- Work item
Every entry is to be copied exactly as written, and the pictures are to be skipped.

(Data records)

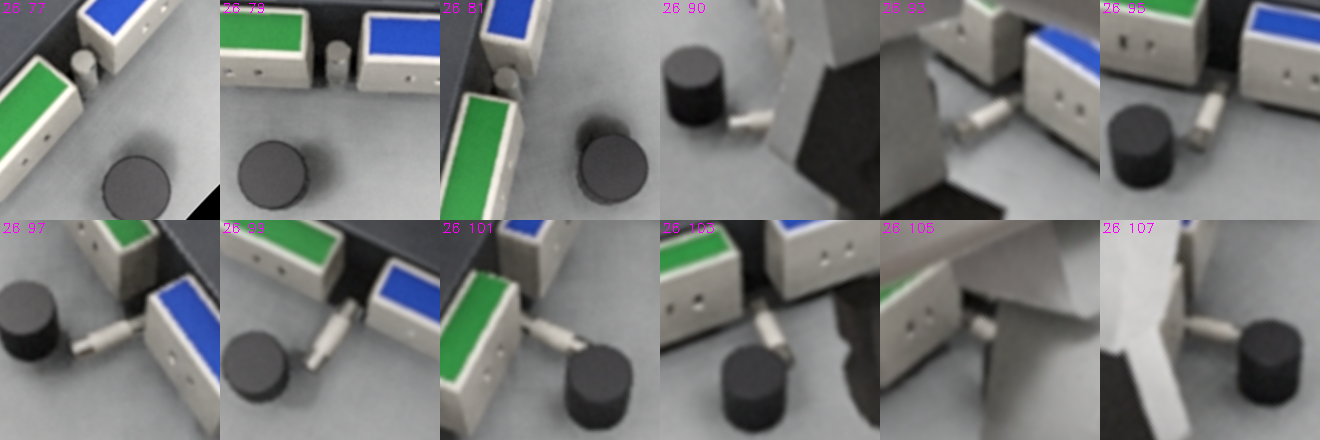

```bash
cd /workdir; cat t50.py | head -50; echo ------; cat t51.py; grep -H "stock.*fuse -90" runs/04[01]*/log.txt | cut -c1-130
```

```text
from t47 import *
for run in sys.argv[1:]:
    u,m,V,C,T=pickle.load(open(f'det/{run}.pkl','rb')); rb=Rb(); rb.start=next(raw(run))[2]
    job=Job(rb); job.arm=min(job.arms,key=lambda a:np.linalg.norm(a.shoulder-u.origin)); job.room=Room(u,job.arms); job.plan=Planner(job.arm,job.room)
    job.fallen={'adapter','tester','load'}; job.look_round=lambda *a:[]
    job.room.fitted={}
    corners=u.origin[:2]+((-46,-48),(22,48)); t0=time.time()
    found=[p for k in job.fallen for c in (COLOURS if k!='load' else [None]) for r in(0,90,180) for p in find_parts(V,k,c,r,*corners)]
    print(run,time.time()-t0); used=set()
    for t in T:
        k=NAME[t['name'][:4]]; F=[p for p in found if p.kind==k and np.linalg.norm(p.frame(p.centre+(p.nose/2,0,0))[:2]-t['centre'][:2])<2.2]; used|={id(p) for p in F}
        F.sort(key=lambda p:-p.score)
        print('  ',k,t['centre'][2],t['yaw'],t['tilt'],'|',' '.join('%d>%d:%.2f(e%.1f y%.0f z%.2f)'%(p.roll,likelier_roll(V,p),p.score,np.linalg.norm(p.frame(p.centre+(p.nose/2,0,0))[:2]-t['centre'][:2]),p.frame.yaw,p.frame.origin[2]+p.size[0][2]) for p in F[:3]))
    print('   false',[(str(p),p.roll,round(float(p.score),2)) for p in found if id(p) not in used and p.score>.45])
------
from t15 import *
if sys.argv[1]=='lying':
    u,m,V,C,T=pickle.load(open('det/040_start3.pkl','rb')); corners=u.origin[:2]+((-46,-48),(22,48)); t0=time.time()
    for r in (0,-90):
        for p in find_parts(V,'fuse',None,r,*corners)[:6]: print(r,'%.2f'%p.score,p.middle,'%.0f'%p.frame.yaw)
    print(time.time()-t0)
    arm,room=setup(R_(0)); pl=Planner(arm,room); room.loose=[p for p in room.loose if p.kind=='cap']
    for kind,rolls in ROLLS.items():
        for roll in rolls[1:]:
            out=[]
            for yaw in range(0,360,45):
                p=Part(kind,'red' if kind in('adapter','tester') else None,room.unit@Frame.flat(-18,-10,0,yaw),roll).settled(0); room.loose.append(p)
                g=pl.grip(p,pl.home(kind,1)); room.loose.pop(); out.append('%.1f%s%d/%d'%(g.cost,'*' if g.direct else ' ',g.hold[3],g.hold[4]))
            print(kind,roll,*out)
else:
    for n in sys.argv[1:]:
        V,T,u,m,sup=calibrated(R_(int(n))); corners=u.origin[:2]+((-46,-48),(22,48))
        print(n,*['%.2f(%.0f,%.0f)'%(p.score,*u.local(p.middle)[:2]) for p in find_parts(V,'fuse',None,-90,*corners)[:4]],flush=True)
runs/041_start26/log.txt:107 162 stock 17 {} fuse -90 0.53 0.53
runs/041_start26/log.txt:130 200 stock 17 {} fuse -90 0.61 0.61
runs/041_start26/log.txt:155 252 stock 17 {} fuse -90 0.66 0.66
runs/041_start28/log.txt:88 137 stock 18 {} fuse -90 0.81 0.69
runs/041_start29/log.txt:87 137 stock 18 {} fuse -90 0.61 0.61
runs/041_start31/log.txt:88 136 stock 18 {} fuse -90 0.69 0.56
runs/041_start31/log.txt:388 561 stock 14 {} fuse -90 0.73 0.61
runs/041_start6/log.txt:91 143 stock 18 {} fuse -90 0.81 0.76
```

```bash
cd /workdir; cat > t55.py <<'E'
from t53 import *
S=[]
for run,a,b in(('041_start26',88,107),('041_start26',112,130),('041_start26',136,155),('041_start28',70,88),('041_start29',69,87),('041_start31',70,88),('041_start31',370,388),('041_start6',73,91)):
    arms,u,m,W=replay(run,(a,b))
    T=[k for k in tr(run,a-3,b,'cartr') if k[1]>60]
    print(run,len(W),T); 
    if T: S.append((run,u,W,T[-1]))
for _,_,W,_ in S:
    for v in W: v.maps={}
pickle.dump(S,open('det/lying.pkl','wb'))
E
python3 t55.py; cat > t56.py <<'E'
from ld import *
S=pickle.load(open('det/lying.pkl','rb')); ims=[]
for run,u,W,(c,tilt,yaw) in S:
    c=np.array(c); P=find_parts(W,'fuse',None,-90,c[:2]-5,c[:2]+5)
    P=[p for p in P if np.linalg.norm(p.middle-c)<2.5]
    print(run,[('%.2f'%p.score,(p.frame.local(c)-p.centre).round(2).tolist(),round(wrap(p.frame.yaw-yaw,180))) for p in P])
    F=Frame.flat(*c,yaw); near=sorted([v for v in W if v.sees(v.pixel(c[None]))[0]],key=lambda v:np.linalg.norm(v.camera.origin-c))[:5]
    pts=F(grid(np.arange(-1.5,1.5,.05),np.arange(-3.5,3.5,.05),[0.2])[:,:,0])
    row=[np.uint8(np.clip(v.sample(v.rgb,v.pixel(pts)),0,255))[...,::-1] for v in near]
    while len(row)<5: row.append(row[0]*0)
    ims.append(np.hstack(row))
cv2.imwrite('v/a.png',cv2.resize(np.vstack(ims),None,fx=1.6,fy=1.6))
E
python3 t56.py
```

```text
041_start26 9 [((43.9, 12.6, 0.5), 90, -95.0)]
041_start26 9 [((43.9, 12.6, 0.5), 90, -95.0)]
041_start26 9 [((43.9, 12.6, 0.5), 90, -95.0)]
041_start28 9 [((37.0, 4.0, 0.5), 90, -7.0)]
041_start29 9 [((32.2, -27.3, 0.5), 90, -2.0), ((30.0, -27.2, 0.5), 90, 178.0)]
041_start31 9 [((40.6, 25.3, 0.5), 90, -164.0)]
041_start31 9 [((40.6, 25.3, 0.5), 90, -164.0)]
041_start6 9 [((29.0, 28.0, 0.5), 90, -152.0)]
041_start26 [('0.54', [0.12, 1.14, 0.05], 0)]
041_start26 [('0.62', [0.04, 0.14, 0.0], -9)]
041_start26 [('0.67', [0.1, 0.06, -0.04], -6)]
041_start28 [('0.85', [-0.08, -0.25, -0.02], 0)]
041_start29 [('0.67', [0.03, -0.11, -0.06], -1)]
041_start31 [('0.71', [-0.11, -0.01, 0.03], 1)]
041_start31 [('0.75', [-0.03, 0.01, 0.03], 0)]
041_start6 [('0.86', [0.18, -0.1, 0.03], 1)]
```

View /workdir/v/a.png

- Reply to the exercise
```bash
cd /workdir; cat t50.py | head -50; echo ------; cat t51.py; grep -H "stock.*fuse -90" runs/04[01]*/log.txt | cut -c1-130
```

```text
from t47 import *
for run in sys.argv[1:]:
    u,m,V,C,T=pickle.load(open(f'det/{run}.pkl','rb')); rb=Rb(); rb.start=next(raw(run))[2]
    job=Job(rb); job.arm=min(job.arms,key=lambda a:np.linalg.norm(a.shoulder-u.origin)); job.room=Room(u,job.arms); job.plan=Planner(job.arm,job.room)
    job.fallen={'adapter','tester','load'}; job.look_round=lambda *a:[]
    job.room.fitted={}
    corners=u.origin[:2]+((-46,-48),(22,48)); t0=time.time()
    found=[p for k in job.fallen for c in (COLOURS if k!='load' else [None]) for r in(0,90,180) for p in find_parts(V,k,c,r,*corners)]
    print(run,time.time()-t0); used=set()
    for t in T:
        k=NAME[t['name'][:4]]; F=[p for p in found if p.kind==k and np.linalg.norm(p.frame(p.centre+(p.nose/2,0,0))[:2]-t['centre'][:2])<2.2]; used|={id(p) for p in F}
        F.sort(key=lambda p:-p.score)
        print('  ',k,t['centre'][2],t['yaw'],t['tilt'],'|',' '.join('%d>%d:%.2f(e%.1f y%.0f z%.2f)'%(p.roll,likelier_roll(V,p),p.score,np.linalg.norm(p.frame(p.centre+(p.nose/2,0,0))[:2]-t['centre'][:2]),p.frame.yaw,p.frame.origin[2]+p.size[0][2]) for p in F[:3]))
    print('   false',[(str(p),p.roll,round(float(p.score),2)) for p in found if id(p) not in used and p.score>.45])
------
from t15 import *
if sys.argv[1]=='lying':
    u,m,V,C,T=pickle.load(open('det/040_start3.pkl','rb')); corners=u.origin[:2]+((-46,-48),(22,48)); t0=time.time()
    for r in (0,-90):
        for p in find_parts(V,'fuse',None,r,*corners)[:6]: print(r,'%.2f'%p.score,p.middle,'%.0f'%p.frame.yaw)
    print(time.time()-t0)
    arm,room=setup(R_(0)); pl=Planner(arm,room); room.loose=[p for p in room.loose if p.kind=='cap']
    for kind,rolls in ROLLS.items():
        for roll in rolls[1:]:
            out=[]
            for yaw in range(0,360,45):
                p=Part(kind,'red' if kind in('adapter','tester') else None,room.unit@Frame.flat(-18,-10,0,yaw),roll).settled(0); room.loose.append(p)
                g=pl.grip(p,pl.home(kind,1)); room.loose.pop(); out.append('%.1f%s%d/%d'%(g.cost,'*' if g.direct else ' ',g.hold[3],g.hold[4]))
            print(kind,roll,*out)
else:
    for n in sys.argv[1:]:
        V,T,u,m,sup=calibrated(R_(int(n))); corners=u.origin[:2]+((-46,-48),(22,48))
        print(n,*['%.2f(%.0f,%.0f)'%(p.score,*u.local(p.middle)[:2]) for p in find_parts(V,'fuse',None,-90,*corners)[:4]],flush=True)
runs/041_start26/log.txt:107 162 stock 17 {} fuse -90 0.53 0.53
runs/041_start26/log.txt:130 200 stock 17 {} fuse -90 0.61 0.61
runs/041_start26/log.txt:155 252 stock 17 {} fuse -90 0.66 0.66
runs/041_start28/log.txt:88 137 stock 18 {} fuse -90 0.81 0.69
runs/041_start29/log.txt:87 137 stock 18 {} fuse -90 0.61 0.61
runs/041_start31/log.txt:88 136 stock 18 {} fuse -90 0.69 0.56
runs/041_start31/log.txt:388 561 stock 14 {} fuse -90 0.73 0.61
runs/041_start6/log.txt:91 143 stock 18 {} fuse -90 0.81 0.76
```

```bash
cd /workdir; cat > t55.py <<'E'
from t53 import *
S=[]
for run,a,b in(('041_start26',88,107),('041_start26',112,130),('041_start26',136,155),('041_start28',70,88),('041_start29',69,87),('041_start31',70,88),('041_start31',370,388),('041_start6',73,91)):
    arms,u,m,W=replay(run,(a,b))
    T=[k for k in tr(run,a-3,b,'cartr') if k[1]>60]
    print(run,len(W),T); 
    if T: S.append((run,u,W,T[-1]))
for _,_,W,_ in S:
    for v in W: v.maps={}
pickle.dump(S,open('det/lying.pkl','wb'))
E
python3 t55.py; cat > t56.py <<'E'
from ld import *
S=pickle.load(open('det/lying.pkl','rb')); ims=[]
for run,u,W,(c,tilt,yaw) in S:
    c=np.array(c); P=find_parts(W,'fuse',None,-90,c[:2]-5,c[:2]+5)
    P=[p for p in P if np.linalg.norm(p.middle-c)<2.5]
    print(run,[('%.2f'%p.score,(p.frame.local(c)-p.centre).round(2).tolist(),round(wrap(p.frame.yaw-yaw,180))) for p in P])
    F=Frame.flat(*c,yaw); near=sorted([v for v in W if v.sees(v.pixel(c[None]))[0]],key=lambda v:np.linalg.norm(v.camera.origin-c))[:5]
    pts=F(grid(np.arange(-1.5,1.5,.05),np.arange(-3.5,3.5,.05),[0.2])[:,:,0])
    row=[np.uint8(np.clip(v.sample(v.rgb,v.pixel(pts)),0,255))[...,::-1] for v in near]
    while len(row)<5: row.append(row[0]*0)
    ims.append(np.hstack(row))
cv2.imwrite('v/a.png',cv2.resize(np.vstack(ims),None,fx=1.6,fy=1.6))
E
python3 t56.py
```

```text
041_start26 9 [((43.9, 12.6, 0.5), 90, -95.0)]
041_start26 9 [((43.9, 12.6, 0.5), 90, -95.0)]
041_start26 9 [((43.9, 12.6, 0.5), 90, -95.0)]
041_start28 9 [((37.0, 4.0, 0.5), 90, -7.0)]
041_start29 9 [((32.2, -27.3, 0.5), 90, -2.0), ((30.0, -27.2, 0.5), 90, 178.0)]
041_start31 9 [((40.6, 25.3, 0.5), 90, -164.0)]
041_start31 9 [((40.6, 25.3, 0.5), 90, -164.0)]
041_start6 9 [((29.0, 28.0, 0.5), 90, -152.0)]
041_start26 [('0.54', [0.12, 1.14, 0.05], 0)]
041_start26 [('0.62', [0.04, 0.14, 0.0], -9)]
041_start26 [('0.67', [0.1, 0.06, -0.04], -6)]
041_start28 [('0.85', [-0.08, -0.25, -0.02], 0)]
041_start29 [('0.67', [0.03, -0.11, -0.06], -1)]
041_start31 [('0.71', [-0.11, -0.01, 0.03], 1)]
041_start31 [('0.75', [-0.03, 0.01, 0.03], 0)]
041_start6 [('0.86', [0.18, -0.1, 0.03], 1)]
```

View /workdir/v/a.png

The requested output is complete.